The snug, also known as the Captain's Cabin, is enclosed by a low timber and etched-glass screen suspended from an iron stay. Beyond a low arched carriageway lies a courtyard once surrounded by stabling for coach horses. The original hay-loft opening, with its pulley, and small upstairs room for stable hands both survive in the buildings to the right of the yard. Throughout the ground floor, original bench seating is fixed to panelled dados. The maritime theme continues in the choice of old sea-chart reproductions used as wallpaper, gas-light wall brackets, and original wooden window shutters. Together, these features comprise one of the finest-surviving pub interiors of the period, earning the Nova Scotia a two-star entry on CAMRA's National Inventory of Historic Pub Interiors for its national architectural and historic importance.

==Modern usage==
In the twenty-first century the Nova Scotia continues to trade as a traditional dockside pub.
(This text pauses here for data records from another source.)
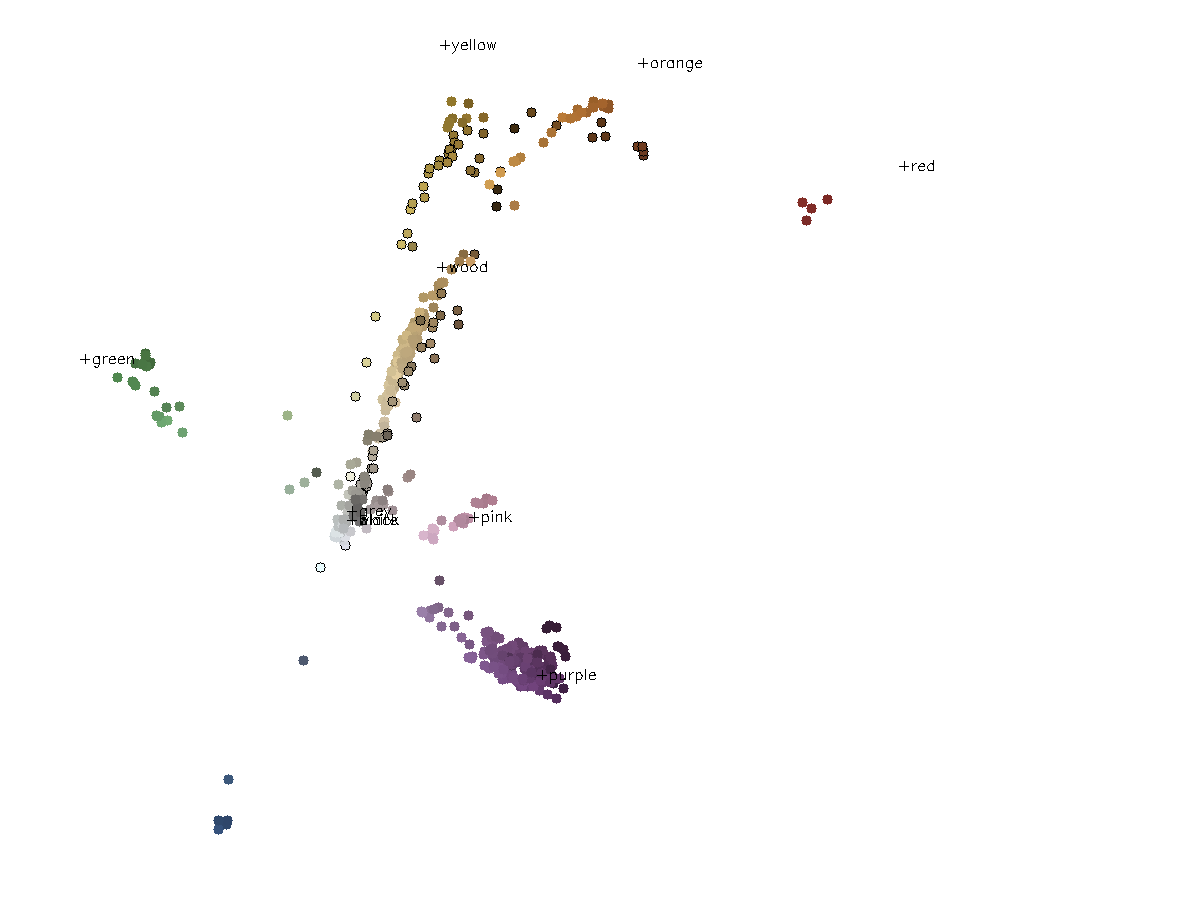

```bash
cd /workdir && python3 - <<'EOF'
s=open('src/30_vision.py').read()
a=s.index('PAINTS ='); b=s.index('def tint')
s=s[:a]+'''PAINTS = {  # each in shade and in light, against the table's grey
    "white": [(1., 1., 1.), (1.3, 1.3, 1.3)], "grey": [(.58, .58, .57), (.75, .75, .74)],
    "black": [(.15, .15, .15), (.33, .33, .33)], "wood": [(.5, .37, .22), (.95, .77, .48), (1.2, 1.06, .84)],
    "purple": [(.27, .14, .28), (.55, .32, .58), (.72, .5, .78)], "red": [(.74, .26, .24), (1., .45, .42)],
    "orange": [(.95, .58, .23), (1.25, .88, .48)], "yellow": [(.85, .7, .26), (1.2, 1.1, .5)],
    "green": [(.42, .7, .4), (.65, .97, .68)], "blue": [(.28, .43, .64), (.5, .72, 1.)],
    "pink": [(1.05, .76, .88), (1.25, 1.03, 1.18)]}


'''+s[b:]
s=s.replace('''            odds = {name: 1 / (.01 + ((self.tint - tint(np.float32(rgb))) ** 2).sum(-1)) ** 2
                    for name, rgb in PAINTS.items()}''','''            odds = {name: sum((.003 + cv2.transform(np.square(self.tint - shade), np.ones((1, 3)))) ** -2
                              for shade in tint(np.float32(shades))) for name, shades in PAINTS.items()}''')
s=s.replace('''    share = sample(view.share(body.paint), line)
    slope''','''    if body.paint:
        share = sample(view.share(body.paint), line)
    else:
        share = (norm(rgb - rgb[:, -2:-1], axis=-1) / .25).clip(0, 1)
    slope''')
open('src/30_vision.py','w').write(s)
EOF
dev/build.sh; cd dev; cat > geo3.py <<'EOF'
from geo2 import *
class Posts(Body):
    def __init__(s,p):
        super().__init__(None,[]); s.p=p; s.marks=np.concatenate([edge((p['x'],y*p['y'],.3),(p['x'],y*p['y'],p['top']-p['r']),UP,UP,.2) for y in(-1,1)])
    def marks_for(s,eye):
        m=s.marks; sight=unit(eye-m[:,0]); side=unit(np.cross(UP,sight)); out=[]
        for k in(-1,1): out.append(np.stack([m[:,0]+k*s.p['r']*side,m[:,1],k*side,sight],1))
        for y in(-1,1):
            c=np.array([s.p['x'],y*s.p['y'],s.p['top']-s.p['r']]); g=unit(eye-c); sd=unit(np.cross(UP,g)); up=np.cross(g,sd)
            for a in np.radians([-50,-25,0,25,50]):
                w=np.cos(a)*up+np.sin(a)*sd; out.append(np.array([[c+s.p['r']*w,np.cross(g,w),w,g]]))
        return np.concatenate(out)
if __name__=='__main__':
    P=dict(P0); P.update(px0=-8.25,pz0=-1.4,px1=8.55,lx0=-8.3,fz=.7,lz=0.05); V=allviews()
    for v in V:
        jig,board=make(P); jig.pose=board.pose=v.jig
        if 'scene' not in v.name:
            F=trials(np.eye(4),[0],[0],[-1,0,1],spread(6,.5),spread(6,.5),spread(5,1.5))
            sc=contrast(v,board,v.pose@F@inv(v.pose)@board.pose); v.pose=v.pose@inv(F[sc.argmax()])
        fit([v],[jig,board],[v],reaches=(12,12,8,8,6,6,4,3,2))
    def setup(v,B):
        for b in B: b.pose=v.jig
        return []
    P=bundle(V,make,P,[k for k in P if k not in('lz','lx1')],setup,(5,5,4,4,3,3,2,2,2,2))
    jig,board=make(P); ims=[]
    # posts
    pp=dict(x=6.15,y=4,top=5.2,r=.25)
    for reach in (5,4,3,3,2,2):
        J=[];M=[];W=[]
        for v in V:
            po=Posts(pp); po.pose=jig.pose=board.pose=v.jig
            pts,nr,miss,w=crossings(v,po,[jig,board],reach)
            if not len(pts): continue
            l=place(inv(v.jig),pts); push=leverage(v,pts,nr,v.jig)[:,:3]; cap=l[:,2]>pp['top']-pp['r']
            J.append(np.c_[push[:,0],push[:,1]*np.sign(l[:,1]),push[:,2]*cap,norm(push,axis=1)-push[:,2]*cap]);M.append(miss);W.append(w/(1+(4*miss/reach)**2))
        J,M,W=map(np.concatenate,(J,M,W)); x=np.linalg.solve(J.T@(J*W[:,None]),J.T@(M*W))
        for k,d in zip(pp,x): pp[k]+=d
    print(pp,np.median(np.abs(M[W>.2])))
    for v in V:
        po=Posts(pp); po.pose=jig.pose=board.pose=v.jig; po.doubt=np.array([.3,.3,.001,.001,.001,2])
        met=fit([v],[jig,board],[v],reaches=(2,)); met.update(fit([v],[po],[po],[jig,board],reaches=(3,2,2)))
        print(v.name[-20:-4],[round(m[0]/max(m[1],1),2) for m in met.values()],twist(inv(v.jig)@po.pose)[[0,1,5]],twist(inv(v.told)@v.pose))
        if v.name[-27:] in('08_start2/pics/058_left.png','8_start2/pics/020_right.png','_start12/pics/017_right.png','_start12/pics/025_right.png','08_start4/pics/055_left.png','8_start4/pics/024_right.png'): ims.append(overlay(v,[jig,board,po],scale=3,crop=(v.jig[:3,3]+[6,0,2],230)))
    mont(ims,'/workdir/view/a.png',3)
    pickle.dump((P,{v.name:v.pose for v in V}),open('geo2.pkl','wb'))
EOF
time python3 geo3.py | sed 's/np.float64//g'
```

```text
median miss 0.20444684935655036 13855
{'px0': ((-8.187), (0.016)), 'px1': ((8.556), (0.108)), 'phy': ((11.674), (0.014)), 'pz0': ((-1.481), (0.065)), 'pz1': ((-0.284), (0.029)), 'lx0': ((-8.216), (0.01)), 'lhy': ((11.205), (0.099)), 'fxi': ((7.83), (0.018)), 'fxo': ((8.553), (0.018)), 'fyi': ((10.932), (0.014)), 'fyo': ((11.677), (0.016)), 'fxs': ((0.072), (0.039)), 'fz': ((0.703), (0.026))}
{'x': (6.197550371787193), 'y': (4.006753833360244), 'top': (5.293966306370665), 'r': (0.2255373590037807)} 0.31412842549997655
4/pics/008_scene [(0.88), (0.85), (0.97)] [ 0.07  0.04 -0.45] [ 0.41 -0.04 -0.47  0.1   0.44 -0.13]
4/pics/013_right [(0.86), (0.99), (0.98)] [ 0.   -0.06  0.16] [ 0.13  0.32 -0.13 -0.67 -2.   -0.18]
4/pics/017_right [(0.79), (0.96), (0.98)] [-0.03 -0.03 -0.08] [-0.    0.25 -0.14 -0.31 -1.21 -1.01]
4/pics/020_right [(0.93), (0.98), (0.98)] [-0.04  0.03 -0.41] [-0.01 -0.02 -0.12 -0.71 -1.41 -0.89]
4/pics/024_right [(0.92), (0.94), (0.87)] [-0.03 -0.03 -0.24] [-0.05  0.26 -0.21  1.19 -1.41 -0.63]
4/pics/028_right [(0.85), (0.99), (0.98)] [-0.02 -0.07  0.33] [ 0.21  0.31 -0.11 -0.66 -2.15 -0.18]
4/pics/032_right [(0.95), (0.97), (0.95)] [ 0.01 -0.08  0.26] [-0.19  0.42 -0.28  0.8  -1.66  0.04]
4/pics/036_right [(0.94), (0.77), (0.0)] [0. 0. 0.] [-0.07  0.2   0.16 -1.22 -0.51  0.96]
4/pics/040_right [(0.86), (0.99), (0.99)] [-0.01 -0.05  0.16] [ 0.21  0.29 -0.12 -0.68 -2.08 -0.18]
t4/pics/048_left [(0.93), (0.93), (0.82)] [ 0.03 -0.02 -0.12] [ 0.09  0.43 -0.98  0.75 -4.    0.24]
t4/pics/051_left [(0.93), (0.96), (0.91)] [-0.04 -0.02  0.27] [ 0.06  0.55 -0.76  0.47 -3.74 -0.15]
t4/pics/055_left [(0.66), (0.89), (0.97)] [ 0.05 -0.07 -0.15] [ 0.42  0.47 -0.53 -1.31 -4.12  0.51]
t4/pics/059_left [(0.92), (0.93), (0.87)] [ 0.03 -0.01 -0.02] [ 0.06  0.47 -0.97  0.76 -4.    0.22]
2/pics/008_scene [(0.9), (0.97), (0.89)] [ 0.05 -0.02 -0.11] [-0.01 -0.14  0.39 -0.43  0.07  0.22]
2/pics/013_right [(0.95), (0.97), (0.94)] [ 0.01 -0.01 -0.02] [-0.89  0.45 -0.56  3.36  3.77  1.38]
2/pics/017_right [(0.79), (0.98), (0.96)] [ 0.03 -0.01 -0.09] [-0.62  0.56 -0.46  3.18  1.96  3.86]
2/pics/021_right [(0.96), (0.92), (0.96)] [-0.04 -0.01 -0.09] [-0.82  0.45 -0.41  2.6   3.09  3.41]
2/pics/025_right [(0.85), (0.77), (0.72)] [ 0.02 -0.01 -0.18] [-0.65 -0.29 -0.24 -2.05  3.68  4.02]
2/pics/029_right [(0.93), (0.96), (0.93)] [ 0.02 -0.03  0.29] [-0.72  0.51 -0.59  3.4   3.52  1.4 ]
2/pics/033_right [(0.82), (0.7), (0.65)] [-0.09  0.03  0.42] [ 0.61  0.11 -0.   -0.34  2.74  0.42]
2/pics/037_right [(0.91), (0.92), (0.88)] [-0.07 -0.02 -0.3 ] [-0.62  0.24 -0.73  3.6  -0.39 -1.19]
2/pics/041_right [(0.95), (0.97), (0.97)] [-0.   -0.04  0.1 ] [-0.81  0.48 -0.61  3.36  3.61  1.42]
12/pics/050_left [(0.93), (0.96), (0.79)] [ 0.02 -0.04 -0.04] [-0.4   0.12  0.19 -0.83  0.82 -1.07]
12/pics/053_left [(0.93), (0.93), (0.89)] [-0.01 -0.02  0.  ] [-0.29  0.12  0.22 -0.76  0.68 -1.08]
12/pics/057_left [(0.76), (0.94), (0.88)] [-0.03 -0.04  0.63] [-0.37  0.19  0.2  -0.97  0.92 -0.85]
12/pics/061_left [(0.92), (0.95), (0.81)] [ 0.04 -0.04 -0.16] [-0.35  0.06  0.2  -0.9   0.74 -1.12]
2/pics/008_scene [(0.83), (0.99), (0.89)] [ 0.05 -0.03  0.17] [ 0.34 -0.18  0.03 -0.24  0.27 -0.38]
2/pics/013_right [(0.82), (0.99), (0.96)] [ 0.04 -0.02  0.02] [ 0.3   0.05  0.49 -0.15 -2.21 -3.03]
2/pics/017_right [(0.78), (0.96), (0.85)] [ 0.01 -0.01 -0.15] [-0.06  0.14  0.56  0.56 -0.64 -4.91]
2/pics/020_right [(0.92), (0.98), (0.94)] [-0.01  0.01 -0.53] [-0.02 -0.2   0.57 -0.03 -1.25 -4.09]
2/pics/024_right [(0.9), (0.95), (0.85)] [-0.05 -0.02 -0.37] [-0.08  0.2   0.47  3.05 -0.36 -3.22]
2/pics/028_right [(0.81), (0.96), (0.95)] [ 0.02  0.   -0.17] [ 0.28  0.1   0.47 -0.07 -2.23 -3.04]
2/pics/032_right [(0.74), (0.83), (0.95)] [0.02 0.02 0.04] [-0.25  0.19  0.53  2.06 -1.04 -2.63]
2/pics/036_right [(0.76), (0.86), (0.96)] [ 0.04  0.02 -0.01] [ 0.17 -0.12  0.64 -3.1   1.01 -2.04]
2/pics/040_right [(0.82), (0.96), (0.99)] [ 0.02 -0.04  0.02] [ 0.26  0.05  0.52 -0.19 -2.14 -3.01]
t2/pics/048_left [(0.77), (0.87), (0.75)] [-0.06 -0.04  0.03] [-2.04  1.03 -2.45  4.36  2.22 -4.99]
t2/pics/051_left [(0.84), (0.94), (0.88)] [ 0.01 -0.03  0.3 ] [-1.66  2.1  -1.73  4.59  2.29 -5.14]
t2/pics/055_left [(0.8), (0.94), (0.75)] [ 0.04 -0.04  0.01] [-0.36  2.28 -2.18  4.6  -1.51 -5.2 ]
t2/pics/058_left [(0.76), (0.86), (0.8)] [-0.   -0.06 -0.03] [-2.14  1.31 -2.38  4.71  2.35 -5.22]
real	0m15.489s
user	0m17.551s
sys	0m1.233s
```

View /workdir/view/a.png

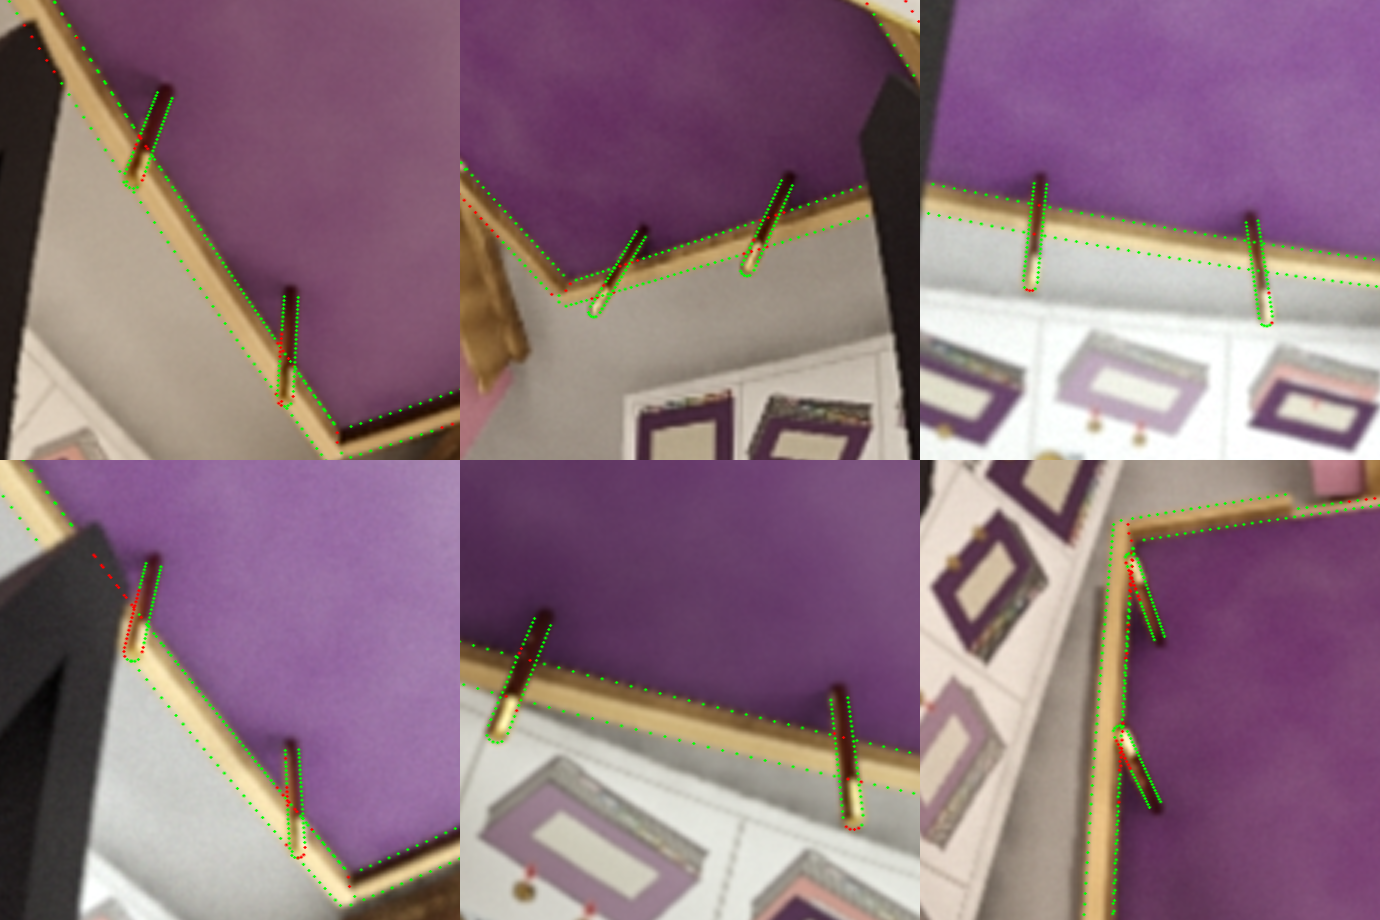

Since 2024 it has been operated under lease from Star Pubs & Bars (Heineken) by Bristol publican Sam Gregory, whose group also includes the Bank Tavern and The Bell.

The single ground-floor bar offers cask ales such as Courage Best, London Pride, along with Thatchers ciders and a back-bar of gins and rums. Weekly events include a folk music club in the upstairs function room and a live Irish session in the main bar.

The menu offers doorstep sandwiches and mixed grill. During a kitchen refurbishment in 2025 food was temporarily restricted to filled rolls, pork pies and Scotch eggs. Patrons can also make use of quay-side tables that provide views toward the Clifton Suspension Bridge, while on match days at nearby Ashton Gate Stadium the pub becomes a popular spot for Bristol City F.C. supporters.